Wereallsquare · 18/03/2020 15:32

Dontdisturb,

  1. I grew up in a house with a lot of "venting" shouting. NC with most family now. It is unacceptable for many people.
  2. Did you read what the OP said? I will post it again so you can rethink the irresponsible advice you gave:

I'm terrified of my husband's reaction if I am unemployed. I know what to expect as I was made redundant a few years ago and I was subjected to him shouting at me for hours when I got home. Saying all sorts of things, like he was only going to buy me the cheapest and most basic food. He said because he was the only one earning money, whatever he says goes and I have no say in anything anymore.
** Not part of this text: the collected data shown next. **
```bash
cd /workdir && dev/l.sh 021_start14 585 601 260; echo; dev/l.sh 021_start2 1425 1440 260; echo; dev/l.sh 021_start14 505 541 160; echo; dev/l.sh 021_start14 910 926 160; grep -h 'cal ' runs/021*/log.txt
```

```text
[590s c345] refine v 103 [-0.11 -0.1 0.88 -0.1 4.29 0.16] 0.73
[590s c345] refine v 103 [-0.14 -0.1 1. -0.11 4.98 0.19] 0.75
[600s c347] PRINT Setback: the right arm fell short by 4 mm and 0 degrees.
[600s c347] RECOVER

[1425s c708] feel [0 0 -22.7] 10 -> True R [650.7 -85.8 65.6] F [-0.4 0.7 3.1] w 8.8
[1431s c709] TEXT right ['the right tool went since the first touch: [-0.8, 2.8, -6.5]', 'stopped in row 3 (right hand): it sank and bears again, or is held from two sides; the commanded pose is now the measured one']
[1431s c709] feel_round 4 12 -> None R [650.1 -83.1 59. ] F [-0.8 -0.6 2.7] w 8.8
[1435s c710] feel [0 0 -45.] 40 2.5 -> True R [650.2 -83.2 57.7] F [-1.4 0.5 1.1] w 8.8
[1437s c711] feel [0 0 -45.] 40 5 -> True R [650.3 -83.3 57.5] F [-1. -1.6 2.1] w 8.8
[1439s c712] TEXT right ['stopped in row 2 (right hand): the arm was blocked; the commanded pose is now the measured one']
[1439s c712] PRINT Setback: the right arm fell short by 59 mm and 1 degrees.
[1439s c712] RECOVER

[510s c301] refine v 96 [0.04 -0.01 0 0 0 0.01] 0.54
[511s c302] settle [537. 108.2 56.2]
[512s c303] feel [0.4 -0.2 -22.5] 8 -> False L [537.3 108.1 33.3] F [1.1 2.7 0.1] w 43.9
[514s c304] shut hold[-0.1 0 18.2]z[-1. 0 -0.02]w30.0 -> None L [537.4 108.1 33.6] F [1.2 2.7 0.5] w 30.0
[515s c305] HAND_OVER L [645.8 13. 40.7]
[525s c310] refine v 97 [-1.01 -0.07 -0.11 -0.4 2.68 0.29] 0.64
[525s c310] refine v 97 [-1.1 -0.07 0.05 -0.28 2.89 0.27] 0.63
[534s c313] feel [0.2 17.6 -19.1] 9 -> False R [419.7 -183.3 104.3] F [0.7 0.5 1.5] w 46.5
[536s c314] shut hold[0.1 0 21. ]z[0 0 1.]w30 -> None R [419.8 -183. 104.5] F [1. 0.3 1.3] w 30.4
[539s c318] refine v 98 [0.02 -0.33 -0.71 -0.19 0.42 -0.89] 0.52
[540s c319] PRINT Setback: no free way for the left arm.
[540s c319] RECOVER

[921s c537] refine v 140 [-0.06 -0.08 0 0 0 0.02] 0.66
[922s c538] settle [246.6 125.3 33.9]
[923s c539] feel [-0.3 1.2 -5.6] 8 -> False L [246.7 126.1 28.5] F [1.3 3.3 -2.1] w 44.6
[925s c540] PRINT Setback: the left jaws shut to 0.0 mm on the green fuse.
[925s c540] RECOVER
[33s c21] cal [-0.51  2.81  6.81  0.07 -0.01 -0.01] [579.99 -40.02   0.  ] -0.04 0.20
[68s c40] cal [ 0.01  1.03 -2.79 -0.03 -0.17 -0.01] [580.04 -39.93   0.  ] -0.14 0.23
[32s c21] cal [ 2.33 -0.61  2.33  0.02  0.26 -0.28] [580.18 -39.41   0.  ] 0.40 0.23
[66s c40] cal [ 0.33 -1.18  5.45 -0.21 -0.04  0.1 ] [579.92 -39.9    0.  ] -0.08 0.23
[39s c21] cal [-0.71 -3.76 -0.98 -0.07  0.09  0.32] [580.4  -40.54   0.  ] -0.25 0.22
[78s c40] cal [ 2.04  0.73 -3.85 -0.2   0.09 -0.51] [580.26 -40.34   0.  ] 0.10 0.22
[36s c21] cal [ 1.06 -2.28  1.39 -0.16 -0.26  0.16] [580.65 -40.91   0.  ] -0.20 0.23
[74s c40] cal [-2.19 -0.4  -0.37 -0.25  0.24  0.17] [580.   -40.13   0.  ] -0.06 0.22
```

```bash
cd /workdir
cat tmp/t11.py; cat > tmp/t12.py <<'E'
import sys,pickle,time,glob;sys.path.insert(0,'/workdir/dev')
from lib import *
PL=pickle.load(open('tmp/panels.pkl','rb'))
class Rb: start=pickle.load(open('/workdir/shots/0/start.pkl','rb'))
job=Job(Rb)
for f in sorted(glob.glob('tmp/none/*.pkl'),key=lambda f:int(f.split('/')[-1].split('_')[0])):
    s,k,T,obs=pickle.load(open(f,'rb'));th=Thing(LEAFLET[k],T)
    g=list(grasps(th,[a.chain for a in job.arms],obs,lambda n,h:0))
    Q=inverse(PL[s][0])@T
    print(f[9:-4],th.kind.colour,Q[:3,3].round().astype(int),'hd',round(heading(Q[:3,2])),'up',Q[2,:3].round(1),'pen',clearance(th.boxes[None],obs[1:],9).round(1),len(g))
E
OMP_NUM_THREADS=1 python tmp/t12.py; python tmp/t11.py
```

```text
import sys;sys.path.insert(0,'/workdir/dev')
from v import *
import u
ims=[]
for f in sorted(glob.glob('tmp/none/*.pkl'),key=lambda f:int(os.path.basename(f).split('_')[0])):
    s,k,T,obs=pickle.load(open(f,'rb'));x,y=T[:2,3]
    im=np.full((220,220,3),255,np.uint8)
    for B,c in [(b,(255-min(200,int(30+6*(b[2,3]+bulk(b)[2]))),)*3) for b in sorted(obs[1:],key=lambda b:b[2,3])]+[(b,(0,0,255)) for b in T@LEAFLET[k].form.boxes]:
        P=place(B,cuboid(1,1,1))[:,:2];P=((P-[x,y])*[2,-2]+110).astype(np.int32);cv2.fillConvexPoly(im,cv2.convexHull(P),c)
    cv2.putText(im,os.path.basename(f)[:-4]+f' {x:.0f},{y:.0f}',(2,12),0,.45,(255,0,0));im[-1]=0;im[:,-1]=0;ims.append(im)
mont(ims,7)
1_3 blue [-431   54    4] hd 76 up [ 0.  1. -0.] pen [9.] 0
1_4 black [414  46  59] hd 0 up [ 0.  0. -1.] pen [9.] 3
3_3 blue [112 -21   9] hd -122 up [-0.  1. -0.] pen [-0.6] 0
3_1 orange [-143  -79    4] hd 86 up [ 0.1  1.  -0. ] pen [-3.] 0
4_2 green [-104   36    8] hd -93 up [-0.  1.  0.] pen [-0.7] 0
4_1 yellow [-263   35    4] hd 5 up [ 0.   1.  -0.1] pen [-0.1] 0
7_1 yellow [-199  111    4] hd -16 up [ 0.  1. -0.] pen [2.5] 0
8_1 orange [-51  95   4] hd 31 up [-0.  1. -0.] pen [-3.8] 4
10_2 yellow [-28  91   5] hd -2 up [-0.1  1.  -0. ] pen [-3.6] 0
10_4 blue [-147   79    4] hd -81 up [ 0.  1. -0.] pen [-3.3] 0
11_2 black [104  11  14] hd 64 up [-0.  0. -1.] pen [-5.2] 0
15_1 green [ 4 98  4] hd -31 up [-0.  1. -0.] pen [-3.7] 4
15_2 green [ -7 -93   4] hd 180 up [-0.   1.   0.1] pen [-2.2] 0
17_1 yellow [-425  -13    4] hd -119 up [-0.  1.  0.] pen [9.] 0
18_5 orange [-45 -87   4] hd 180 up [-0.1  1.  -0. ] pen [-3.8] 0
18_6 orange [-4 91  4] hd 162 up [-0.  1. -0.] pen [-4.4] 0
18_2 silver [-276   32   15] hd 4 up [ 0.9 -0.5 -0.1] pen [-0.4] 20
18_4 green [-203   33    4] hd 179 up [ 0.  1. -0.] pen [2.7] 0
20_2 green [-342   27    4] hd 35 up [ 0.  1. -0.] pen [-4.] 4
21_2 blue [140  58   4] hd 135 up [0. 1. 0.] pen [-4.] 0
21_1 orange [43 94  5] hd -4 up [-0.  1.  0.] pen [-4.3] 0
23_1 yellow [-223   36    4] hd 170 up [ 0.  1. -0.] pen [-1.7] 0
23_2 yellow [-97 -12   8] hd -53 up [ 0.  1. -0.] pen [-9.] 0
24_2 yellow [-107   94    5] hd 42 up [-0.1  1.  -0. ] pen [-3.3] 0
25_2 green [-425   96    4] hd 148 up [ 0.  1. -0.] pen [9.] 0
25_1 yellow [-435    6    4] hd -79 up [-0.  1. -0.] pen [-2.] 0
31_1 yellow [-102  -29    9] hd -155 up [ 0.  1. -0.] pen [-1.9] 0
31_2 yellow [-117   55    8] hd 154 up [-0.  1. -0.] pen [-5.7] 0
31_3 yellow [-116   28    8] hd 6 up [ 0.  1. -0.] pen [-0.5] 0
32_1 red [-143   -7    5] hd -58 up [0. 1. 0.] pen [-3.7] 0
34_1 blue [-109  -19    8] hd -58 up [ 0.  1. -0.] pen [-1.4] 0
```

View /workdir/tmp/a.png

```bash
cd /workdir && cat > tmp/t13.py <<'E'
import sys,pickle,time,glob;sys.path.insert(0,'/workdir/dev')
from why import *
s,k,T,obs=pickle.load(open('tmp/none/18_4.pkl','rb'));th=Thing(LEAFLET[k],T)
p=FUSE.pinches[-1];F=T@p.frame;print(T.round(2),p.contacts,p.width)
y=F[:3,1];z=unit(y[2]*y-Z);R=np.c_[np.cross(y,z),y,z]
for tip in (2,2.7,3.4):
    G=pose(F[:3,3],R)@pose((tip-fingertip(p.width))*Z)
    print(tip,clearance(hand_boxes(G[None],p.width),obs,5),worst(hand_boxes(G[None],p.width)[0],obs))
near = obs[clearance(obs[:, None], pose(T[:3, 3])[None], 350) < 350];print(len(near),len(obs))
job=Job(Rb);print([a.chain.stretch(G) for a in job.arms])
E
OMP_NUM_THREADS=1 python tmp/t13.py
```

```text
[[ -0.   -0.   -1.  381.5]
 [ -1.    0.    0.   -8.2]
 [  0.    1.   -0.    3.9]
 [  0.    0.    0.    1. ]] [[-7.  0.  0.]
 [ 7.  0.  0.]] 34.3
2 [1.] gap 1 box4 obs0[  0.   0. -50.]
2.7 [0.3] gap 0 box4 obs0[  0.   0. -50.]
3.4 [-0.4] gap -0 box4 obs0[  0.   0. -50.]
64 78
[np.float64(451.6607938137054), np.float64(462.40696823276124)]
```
I hate being shouted at, it makes me extremely anxious and wound up.

Why would you dare to suggest that OP's husband's shouting is in any way acceptable when she is terrified, anxious, and wound up? When he is shouting at her for hours?

You really have no business giving advice here if you think that kind of behaviour is acceptable.

Oliversmumsarmy · 19/03/2020 05:12

There's shouting and shouting. We're quite a shouting family when what has been said kindly a number of times has been ignored

How is that relevant unless ops dh has told her over and over not to be made redundant and she went ahead and selfishly put herself in a position where she had herself made re

fuckoffImcounting · 19/03/2020 17:40

He is a world class cunt. Divorce him and take half of everything. The shouting at you is because he enjoys it, he wants to see you cower. I would like to take his 'basic food', roll it up and ram it up his nasty bullying arse. Disgusting man.